How to fix shell "permission denied" error

I believe everyone,who works on terminal for certain length of time come across this error sometime.

Very trivial topic so the fixing is also very trivial too.

Once you tried to logged into the shell you get the "permission denied" error on the console but get the shell prompt and most importantly you can not do a "ls" and other stuff too.

But you can login to the shell as root fine..without any error..it's the normal user that is getting it!!
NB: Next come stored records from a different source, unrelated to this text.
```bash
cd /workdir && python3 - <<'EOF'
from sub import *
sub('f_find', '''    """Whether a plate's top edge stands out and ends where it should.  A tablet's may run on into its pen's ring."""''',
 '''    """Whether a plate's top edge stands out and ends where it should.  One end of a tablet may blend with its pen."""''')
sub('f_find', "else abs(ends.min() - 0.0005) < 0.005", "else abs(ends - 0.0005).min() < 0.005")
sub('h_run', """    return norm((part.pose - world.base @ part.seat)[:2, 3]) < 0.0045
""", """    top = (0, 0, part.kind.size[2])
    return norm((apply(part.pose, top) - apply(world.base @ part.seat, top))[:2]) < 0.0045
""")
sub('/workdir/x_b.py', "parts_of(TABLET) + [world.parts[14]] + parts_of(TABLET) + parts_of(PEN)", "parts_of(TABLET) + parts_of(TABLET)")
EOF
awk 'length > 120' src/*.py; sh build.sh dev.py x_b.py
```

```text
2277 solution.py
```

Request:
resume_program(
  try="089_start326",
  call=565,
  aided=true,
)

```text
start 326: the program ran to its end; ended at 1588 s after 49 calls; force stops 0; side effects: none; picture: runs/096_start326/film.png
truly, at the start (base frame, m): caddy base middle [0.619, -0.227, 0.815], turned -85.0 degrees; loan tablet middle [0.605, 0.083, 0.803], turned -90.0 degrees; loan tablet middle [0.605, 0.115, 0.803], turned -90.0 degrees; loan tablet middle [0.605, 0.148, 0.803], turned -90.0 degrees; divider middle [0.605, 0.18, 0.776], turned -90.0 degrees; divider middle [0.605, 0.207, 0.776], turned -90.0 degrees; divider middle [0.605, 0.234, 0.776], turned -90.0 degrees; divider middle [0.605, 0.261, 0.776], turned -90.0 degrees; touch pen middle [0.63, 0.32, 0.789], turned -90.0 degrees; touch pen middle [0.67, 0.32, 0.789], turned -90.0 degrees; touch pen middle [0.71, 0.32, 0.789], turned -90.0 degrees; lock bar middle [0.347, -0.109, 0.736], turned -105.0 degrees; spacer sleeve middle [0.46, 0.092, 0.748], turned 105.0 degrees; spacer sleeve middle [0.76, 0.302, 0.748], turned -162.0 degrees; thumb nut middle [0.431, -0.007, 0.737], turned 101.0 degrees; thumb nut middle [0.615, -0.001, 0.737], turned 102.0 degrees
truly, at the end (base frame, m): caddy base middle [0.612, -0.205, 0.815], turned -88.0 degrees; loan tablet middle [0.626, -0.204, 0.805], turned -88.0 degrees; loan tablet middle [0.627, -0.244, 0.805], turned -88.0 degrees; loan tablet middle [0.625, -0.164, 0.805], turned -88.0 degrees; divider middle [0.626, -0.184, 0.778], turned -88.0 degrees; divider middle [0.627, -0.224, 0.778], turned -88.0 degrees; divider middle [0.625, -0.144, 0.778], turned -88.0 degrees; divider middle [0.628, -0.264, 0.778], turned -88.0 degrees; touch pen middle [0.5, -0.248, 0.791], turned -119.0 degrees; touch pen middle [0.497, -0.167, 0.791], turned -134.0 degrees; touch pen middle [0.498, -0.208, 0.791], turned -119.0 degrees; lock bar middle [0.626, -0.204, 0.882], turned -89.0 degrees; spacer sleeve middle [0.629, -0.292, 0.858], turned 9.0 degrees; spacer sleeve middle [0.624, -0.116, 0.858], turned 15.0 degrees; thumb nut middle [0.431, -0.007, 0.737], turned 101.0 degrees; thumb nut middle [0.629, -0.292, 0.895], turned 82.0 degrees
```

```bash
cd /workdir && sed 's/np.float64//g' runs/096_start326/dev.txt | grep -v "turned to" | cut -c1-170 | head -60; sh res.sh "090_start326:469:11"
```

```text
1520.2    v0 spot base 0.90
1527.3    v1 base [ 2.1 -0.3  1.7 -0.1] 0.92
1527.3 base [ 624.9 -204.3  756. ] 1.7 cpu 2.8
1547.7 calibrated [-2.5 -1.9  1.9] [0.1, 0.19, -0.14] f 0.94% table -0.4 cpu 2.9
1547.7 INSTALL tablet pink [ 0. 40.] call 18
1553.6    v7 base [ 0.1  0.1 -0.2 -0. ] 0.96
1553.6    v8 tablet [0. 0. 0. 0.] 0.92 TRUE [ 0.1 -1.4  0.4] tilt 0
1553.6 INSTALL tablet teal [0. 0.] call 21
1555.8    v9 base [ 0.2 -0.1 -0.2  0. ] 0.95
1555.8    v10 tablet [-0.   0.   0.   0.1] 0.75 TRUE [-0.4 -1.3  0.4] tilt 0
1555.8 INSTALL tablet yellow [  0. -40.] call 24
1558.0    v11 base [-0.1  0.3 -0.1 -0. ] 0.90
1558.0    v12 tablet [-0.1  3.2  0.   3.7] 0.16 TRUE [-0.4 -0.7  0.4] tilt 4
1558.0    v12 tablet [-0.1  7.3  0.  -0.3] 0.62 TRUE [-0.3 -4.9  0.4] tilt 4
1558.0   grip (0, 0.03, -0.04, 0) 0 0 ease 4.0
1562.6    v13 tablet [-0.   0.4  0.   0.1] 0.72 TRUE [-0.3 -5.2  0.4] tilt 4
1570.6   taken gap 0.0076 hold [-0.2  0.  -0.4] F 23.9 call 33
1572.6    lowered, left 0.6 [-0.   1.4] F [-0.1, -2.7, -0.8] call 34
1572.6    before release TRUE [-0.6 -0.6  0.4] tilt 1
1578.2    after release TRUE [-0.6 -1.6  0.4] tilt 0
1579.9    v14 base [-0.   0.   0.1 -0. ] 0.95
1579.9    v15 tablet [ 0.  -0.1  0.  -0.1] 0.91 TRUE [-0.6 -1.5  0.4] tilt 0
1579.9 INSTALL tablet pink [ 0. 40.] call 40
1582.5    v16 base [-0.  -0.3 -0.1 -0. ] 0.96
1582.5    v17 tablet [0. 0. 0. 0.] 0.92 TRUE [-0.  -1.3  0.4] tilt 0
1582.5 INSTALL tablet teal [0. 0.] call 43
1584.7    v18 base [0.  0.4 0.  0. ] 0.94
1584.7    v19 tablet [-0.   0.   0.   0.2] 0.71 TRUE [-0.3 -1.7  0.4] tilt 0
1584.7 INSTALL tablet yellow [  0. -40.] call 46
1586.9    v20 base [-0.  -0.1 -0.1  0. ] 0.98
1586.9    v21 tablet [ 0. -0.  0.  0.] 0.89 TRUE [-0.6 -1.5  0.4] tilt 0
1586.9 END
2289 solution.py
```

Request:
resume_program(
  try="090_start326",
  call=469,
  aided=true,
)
So it signifies, something wrong with the way disk has been mounted.But once you give the correct flags with the mount it will work..but once you reboot it will started to react in same manner i.e erroneously.

How to do it right?

simple, put an entry like this in /etc/rc.local(that is file executed last at boot stage)

chown -R username:groupname disk-partition

I have had multiple disk partitions and I did that.

and make /etc/rc.local file executable by doing a chmod. Additionally check for /etc/nologin file..if that is present..then it might hinder you to get in.Double check the shell you are trying to use is exists.

That's all you need to do..next reboot it should be good.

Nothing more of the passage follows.